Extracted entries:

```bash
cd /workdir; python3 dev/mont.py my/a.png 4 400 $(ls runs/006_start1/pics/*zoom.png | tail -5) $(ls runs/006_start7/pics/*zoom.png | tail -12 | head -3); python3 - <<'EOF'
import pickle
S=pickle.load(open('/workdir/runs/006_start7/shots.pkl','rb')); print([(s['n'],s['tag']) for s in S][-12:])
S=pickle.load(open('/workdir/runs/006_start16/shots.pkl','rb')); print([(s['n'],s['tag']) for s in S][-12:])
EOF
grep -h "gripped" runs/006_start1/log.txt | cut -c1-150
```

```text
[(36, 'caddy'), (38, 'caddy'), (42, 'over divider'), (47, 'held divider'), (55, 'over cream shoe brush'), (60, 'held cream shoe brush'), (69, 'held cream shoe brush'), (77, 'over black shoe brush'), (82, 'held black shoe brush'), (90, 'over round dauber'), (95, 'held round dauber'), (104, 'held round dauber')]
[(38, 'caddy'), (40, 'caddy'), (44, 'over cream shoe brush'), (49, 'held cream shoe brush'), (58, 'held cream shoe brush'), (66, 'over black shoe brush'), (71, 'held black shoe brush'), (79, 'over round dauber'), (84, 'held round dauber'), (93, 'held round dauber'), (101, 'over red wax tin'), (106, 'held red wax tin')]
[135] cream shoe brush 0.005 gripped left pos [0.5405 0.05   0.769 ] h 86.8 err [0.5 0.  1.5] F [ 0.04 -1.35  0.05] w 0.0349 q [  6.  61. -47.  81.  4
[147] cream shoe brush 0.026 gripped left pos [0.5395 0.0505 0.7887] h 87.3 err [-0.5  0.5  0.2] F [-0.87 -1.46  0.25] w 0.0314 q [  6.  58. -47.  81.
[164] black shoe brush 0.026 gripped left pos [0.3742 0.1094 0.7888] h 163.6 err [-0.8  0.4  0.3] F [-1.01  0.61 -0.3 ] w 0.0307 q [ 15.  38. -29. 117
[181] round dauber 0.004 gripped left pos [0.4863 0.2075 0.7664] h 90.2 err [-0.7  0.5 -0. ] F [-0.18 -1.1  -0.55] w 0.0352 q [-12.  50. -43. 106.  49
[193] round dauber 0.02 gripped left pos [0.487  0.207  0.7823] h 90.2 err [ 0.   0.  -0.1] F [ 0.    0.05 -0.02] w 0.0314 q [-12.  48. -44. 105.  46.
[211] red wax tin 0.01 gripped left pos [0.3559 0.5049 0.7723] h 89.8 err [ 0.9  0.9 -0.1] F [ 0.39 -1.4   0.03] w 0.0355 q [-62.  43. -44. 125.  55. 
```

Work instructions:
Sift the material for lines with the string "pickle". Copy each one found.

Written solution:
import pickle
S=pickle.load(open('/workdir/runs/006_start7/shots.pkl','rb')); print([(s['n'],s['tag']) for s in S][-12:])
S=pickle.load(open('/workdir/runs/006_start16/shots.pkl','rb')); print([(s['n'],s['tag']) for s in S][-12:])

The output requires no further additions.